There follows a guest post from Steve Sieff, creator of GreenBandRedBand.com.
In June 2020 I launched GreenBandRedBand.com. It is a type of what came to be called focused protection. My system proposed a way of people communicating to others if they wanted to be protected from coronavirus or if they were content to run the risk of contracting the virus. Those who were prepared to take the risk would show others how they felt by wearing a green wrist band or some other garment to communicate their position. Those who wanted to be protected but didn’t want to shield at home would wear a red equivalent. Around those requiring protection it was envisaged that all of us would respectfully adopt the measures that were being recommended to help stop the spread of the virus. Although that would still have been disruptive and unwelcome, it would have been far more palatable than being obliged to take measures around those who did not require them, and infinitely more so than laws which criminalised social interaction. So the system seemed to me to strike the right balance between retaining our personal freedoms and respecting the rights and wishes of others.
I’ll take this opportunity to express my thanks to the large numbers of Lockdown Sceptics readers who contacted me to express their support or who purchased bands and to the editorial team for featuring the site on a number of occasions.
A year down the line LS highlighted a Guardian article reporting on a ‘variant’ of my system being used in some places in the U.S., and other readers may recall Freddie Sayers in UnHerd discussing something similar. You might assume that I would welcome news that a similar system is getting some mainstream attention at last.
But times have moved on and in June 2021 I have slightly mixed feelings about it. On the one hand it is great to see that people are realising that they can manage themselves by communicating with each other rather than needing the Government to micromanage their lives. That should have happened from the outset. On the other hand, in places where the vaccines are available to the vulnerable, there is a strong argument that the time for this system is coming to an end because everyone should be ‘green’.
I proposed the system as an alternative to lockdown and restrictions and to recognise that people would rebound from the fear messaging at different rates. It was designed to be sustainable while large numbers of vulnerable people remained. But it was not envisaged to be permanent. As the numbers of vulnerable reduce, so does the need for specific measures to cater for that vulnerability. There comes a point where the position has moved to the extent that it is no longer kind or helpful to continue to indulge fear. Indeed by continuing to do so one risks perpetuating fear unnecessarily.
When GreenBandRedBand.com was conceived, vaccines seemed a long way off. But a year later they are a reality and the rollout in some parts of the world has been rapid. It may be that we manage to improve their efficacy or that we develop more treatments for people who do contract the virus but essentially the vaccines are our best effort. People who are worried about being vulnerable – or who are actually vulnerable – aren’t going to get a better offer than vaccination. So if you aren’t ready to stop asking for protection after vaccination is available to you then it starts to look like you will never be able to be comfortable with normal social interaction. Or in the terms of my system, you absolutely don’t have to be vaccinated to choose green, but if you were red before and being vaccinated isn’t enough to make you choose green, then what will?

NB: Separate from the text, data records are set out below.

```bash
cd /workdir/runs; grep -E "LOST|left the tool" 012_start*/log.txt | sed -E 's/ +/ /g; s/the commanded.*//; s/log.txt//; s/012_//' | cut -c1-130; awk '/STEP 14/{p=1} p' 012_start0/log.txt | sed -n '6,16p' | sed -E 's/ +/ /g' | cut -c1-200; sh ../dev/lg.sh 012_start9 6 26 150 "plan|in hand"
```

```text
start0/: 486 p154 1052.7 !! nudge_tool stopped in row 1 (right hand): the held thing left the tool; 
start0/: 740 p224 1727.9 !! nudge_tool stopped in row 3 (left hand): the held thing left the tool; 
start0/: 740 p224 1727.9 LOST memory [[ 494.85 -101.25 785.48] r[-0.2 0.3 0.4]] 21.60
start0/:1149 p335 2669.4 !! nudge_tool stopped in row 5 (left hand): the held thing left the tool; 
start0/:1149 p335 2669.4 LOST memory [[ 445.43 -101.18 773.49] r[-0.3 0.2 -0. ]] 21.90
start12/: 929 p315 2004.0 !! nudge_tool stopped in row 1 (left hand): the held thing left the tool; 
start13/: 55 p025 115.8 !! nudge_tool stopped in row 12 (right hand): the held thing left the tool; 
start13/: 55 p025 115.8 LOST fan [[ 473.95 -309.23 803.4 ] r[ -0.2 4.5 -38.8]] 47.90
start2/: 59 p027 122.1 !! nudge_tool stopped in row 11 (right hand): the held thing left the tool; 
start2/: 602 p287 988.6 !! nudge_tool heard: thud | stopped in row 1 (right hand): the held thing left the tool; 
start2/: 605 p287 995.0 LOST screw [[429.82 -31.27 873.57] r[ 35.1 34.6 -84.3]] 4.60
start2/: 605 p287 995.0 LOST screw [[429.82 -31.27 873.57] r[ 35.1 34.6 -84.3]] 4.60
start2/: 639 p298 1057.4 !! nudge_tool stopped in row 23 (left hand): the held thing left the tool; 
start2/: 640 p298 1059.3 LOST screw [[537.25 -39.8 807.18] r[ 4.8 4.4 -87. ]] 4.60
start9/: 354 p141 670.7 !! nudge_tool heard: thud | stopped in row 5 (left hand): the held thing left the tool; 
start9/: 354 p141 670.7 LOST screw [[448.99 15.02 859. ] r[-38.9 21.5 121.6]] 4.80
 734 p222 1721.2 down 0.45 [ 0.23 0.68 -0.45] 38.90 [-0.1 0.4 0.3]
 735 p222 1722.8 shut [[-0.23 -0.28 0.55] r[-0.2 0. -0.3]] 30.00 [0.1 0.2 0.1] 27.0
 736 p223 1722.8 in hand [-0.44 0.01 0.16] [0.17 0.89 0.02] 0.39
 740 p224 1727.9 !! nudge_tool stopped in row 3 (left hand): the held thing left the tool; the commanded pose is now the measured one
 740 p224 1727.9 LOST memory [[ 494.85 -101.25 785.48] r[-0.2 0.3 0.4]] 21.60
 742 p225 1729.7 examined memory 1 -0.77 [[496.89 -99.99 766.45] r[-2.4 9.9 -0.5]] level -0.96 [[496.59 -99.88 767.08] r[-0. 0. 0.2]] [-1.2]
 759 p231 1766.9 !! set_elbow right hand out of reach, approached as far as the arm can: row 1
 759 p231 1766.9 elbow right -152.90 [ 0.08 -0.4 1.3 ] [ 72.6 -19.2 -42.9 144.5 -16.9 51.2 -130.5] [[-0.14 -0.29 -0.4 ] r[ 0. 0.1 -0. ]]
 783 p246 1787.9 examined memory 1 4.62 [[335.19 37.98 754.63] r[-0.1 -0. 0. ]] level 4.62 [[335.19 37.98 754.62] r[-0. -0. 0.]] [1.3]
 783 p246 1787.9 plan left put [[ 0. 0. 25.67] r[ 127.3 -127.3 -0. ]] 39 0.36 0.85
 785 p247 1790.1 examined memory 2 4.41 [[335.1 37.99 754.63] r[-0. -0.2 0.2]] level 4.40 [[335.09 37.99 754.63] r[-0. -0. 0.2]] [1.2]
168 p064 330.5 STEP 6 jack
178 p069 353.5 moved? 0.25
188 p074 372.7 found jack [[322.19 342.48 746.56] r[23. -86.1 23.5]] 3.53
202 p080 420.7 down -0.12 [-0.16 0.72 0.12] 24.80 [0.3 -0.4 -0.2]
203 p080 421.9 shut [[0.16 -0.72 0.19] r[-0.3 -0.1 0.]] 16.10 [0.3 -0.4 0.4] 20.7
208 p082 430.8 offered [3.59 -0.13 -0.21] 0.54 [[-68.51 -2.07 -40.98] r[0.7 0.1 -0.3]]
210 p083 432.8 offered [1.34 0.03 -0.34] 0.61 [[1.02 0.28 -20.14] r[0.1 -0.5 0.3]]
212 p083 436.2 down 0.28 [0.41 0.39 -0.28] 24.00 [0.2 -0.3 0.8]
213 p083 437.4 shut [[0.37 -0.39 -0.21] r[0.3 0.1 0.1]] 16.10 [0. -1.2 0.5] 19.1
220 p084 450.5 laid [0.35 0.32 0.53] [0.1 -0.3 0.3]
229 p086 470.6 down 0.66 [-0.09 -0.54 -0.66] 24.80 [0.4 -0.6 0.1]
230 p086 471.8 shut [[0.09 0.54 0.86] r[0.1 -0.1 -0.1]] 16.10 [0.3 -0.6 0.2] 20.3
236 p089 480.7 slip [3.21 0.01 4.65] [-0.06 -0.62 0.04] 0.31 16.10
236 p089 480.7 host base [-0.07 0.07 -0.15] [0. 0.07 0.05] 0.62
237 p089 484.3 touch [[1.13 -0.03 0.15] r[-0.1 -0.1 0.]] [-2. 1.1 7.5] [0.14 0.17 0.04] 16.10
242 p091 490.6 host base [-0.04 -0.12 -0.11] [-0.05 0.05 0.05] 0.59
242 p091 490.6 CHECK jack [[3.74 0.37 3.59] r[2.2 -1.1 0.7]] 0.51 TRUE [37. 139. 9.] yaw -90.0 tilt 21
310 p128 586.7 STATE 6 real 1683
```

I understand that there will always be a significant number of vulnerable people who remain vulnerable – either because they can’t be vaccinated or because the vaccines are not fully effective. The argument from that is that everyone else should continue with protective steps until we have more effective vaccines, or better treatments, or more vaccines taken by other people to achieve a prevalence as close to zero as we can get. On a personal level I am happy to moderate my behaviour around those who remain vulnerable if it makes them safer. I am happy to show them that respect. But after we all fundamentally altered the way we live for more than a year in the interests of protecting the vulnerable, and as those numbers decline, I don’t think that protecting the minority should continue to dominate how the majority conduct their lives.
In a sense this is where the anti-lockdown and anti-woke aspects of LS come together. I think of it as the contrast between levelling up and levelling down. The first is positive, the second not. Levelling up means giving as many people as possible the opportunity to participate fully in society. Sometimes that can be done easily but at other times it means taking steps which are expensive or inconvenient and which benefit relatively few. The desire to do that may be a sign of a compassionate and caring society. But we must be very wary of turning that positive impulse to ‘level up’ into an attitude where we become so fearful of inequality that we prevent people from doing things that they are able to do simply because others cannot. Or where our efforts to provide a small benefit are outweighed by the large harms those efforts produce.
Much of the world is still grappling with lockdowns and with securing and distributing supplies of vaccine. GreenBandRedBand.com remains available for those who still need to find a way to protect their vulnerable without crippling their society. For the more fortunate parts of the world – those where vaccines and treatments are available – it should be time to move on.